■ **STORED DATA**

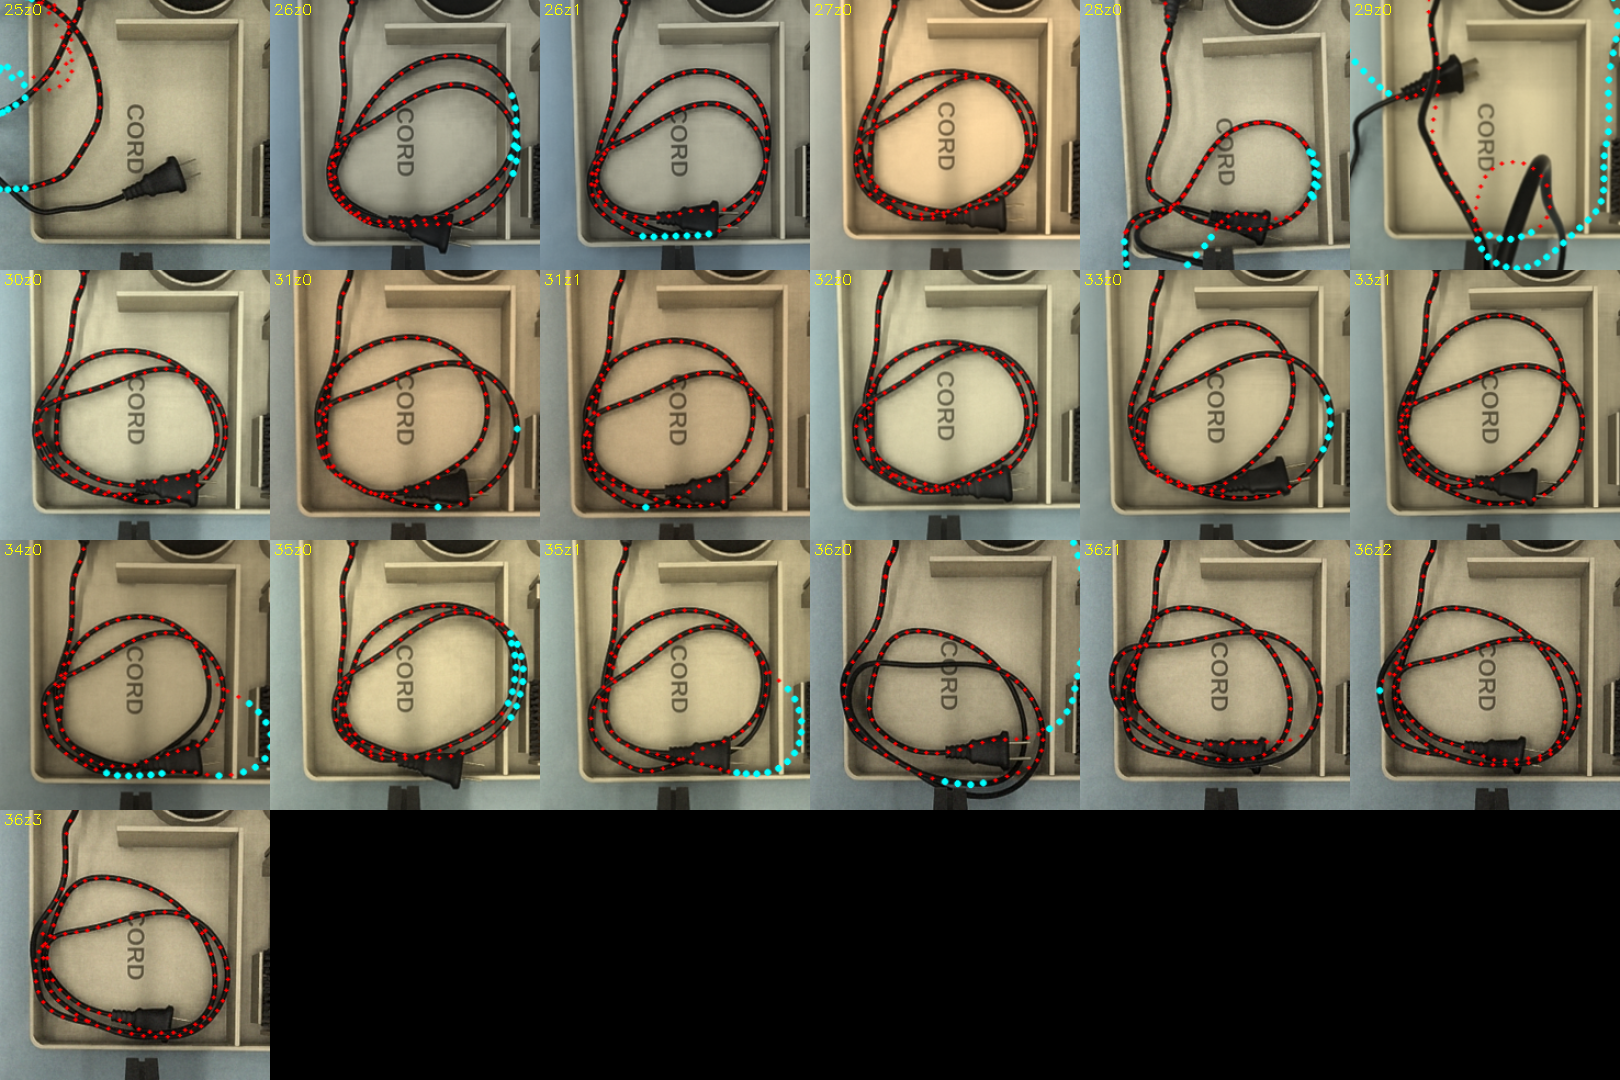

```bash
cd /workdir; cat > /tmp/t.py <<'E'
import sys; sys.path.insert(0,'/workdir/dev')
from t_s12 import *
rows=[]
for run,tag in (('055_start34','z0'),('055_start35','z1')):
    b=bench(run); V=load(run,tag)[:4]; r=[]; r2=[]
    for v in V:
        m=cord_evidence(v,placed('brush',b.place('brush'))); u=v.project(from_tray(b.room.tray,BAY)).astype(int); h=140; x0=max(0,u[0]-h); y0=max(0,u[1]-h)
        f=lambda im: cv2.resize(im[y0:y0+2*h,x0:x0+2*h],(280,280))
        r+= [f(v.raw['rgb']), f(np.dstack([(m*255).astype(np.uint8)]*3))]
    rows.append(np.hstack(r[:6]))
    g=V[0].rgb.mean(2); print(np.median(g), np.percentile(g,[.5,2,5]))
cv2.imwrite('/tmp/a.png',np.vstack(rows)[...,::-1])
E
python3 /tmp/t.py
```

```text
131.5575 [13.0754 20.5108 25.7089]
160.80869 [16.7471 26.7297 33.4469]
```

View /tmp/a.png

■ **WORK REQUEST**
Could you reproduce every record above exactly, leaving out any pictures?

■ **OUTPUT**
```bash
cd /workdir; cat > /tmp/t.py <<'E'
import sys; sys.path.insert(0,'/workdir/dev')
from t_s12 import *
rows=[]
for run,tag in (('055_start34','z0'),('055_start35','z1')):
    b=bench(run); V=load(run,tag)[:4]; r=[]; r2=[]
    for v in V:
        m=cord_evidence(v,placed('brush',b.place('brush'))); u=v.project(from_tray(b.room.tray,BAY)).astype(int); h=140; x0=max(0,u[0]-h); y0=max(0,u[1]-h)
        f=lambda im: cv2.resize(im[y0:y0+2*h,x0:x0+2*h],(280,280))
        r+= [f(v.raw['rgb']), f(np.dstack([(m*255).astype(np.uint8)]*3))]
    rows.append(np.hstack(r[:6]))
    g=V[0].rgb.mean(2); print(np.median(g), np.percentile(g,[.5,2,5]))
cv2.imwrite('/tmp/a.png',np.vstack(rows)[...,::-1])
E
python3 /tmp/t.py
```

```text
131.5575 [13.0754 20.5108 25.7089]
160.80869 [16.7471 26.7297 33.4469]
```

View /tmp/a.png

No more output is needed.